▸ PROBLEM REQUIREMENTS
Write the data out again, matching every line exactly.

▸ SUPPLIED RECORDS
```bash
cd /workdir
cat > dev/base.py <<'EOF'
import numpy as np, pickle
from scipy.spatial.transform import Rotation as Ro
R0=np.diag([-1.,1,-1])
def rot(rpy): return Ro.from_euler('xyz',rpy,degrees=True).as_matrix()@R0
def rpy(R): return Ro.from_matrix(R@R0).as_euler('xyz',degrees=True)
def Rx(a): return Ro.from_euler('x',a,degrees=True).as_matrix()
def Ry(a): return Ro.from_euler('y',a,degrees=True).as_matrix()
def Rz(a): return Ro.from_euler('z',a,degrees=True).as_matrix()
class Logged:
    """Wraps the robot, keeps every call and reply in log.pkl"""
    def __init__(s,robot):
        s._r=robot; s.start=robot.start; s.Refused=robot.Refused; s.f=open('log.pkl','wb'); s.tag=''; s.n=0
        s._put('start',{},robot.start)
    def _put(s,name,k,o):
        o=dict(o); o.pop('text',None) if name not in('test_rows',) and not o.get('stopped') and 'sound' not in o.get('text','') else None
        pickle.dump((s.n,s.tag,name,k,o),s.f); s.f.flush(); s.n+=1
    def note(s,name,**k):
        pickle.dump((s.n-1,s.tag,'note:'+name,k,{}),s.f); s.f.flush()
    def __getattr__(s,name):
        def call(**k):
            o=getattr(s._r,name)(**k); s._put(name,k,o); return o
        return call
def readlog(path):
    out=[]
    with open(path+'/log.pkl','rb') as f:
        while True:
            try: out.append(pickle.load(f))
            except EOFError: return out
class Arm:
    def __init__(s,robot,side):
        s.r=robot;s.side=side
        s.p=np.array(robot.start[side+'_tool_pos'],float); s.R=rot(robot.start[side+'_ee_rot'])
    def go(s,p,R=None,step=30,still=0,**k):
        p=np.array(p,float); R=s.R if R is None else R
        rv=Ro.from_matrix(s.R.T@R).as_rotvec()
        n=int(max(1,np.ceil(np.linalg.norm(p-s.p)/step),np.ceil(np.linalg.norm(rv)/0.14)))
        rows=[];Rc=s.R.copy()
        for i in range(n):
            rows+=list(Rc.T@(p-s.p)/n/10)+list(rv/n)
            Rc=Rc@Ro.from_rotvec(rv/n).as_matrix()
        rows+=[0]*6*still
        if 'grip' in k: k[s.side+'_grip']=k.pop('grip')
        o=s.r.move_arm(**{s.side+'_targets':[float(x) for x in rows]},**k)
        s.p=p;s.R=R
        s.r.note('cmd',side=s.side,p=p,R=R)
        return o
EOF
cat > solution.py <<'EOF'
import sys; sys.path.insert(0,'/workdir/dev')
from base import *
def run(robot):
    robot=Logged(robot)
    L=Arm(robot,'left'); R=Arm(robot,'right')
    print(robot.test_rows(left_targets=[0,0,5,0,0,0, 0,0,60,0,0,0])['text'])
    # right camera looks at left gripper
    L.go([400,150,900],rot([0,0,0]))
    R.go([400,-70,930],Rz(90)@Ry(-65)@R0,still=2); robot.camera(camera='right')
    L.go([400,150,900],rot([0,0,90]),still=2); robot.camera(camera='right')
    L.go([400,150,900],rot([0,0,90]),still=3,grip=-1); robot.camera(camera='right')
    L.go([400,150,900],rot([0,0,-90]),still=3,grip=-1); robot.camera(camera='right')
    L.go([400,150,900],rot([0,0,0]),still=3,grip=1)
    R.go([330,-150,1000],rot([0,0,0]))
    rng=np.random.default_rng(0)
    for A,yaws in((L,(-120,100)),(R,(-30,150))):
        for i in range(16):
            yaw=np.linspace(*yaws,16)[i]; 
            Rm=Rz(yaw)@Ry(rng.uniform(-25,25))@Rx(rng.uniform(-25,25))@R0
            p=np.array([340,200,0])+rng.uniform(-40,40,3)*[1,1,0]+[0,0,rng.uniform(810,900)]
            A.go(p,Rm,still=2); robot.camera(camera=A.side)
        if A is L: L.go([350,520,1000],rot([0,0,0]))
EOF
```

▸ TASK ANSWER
```bash
cd /workdir
cat > dev/base.py <<'EOF'
import numpy as np, pickle
from scipy.spatial.transform import Rotation as Ro
R0=np.diag([-1.,1,-1])
def rot(rpy): return Ro.from_euler('xyz',rpy,degrees=True).as_matrix()@R0
def rpy(R): return Ro.from_matrix(R@R0).as_euler('xyz',degrees=True)
def Rx(a): return Ro.from_euler('x',a,degrees=True).as_matrix()
def Ry(a): return Ro.from_euler('y',a,degrees=True).as_matrix()
def Rz(a): return Ro.from_euler('z',a,degrees=True).as_matrix()
class Logged:
    """Wraps the robot, keeps every call and reply in log.pkl"""
    def __init__(s,robot):
        s._r=robot; s.start=robot.start; s.Refused=robot.Refused; s.f=open('log.pkl','wb'); s.tag=''; s.n=0
        s._put('start',{},robot.start)
    def _put(s,name,k,o):
        o=dict(o); o.pop('text',None) if name not in('test_rows',) and not o.get('stopped') and 'sound' not in o.get('text','') else None
        pickle.dump((s.n,s.tag,name,k,o),s.f); s.f.flush(); s.n+=1
    def note(s,name,**k):
        pickle.dump((s.n-1,s.tag,'note:'+name,k,{}),s.f); s.f.flush()
    def __getattr__(s,name):
        def call(**k):
            o=getattr(s._r,name)(**k); s._put(name,k,o); return o
        return call
def readlog(path):
    out=[]
    with open(path+'/log.pkl','rb') as f:
        while True:
            try: out.append(pickle.load(f))
            except EOFError: return out
class Arm:
    def __init__(s,robot,side):
        s.r=robot;s.side=side
        s.p=np.array(robot.start[side+'_tool_pos'],float); s.R=rot(robot.start[side+'_ee_rot'])
    def go(s,p,R=None,step=30,still=0,**k):
        p=np.array(p,float); R=s.R if R is None else R
        rv=Ro.from_matrix(s.R.T@R).as_rotvec()
        n=int(max(1,np.ceil(np.linalg.norm(p-s.p)/step),np.ceil(np.linalg.norm(rv)/0.14)))
        rows=[];Rc=s.R.copy()
        for i in range(n):
            rows+=list(Rc.T@(p-s.p)/n/10)+list(rv/n)
            Rc=Rc@Ro.from_rotvec(rv/n).as_matrix()
        rows+=[0]*6*still
        if 'grip' in k: k[s.side+'_grip']=k.pop('grip')
        o=s.r.move_arm(**{s.side+'_targets':[float(x) for x in rows]},**k)
        s.p=p;s.R=R
        s.r.note('cmd',side=s.side,p=p,R=R)
        return o
EOF
cat > solution.py <<'EOF'
import sys; sys.path.insert(0,'/workdir/dev')
from base import *
def run(robot):
    robot=Logged(robot)
    L=Arm(robot,'left'); R=Arm(robot,'right')
    print(robot.test_rows(left_targets=[0,0,5,0,0,0, 0,0,60,0,0,0])['text'])
    # right camera looks at left gripper
    L.go([400,150,900],rot([0,0,0]))
    R.go([400,-70,930],Rz(90)@Ry(-65)@R0,still=2); robot.camera(camera='right')
    L.go([400,150,900],rot([0,0,90]),still=2); robot.camera(camera='right')
    L.go([400,150,900],rot([0,0,90]),still=3,grip=-1); robot.camera(camera='right')
    L.go([400,150,900],rot([0,0,-90]),still=3,grip=-1); robot.camera(camera='right')
    L.go([400,150,900],rot([0,0,0]),still=3,grip=1)
    R.go([330,-150,1000],rot([0,0,0]))
    rng=np.random.default_rng(0)
    for A,yaws in((L,(-120,100)),(R,(-30,150))):
        for i in range(16):
            yaw=np.linspace(*yaws,16)[i]; 
            Rm=Rz(yaw)@Ry(rng.uniform(-25,25))@Rx(rng.uniform(-25,25))@R0
            p=np.array([340,200,0])+rng.uniform(-40,40,3)*[1,1,0]+[0,0,rng.uniform(810,900)]
            A.go(p,Rm,still=2); robot.camera(camera=A.side)
        if A is L: L.go([350,520,1000],rot([0,0,0]))
EOF
```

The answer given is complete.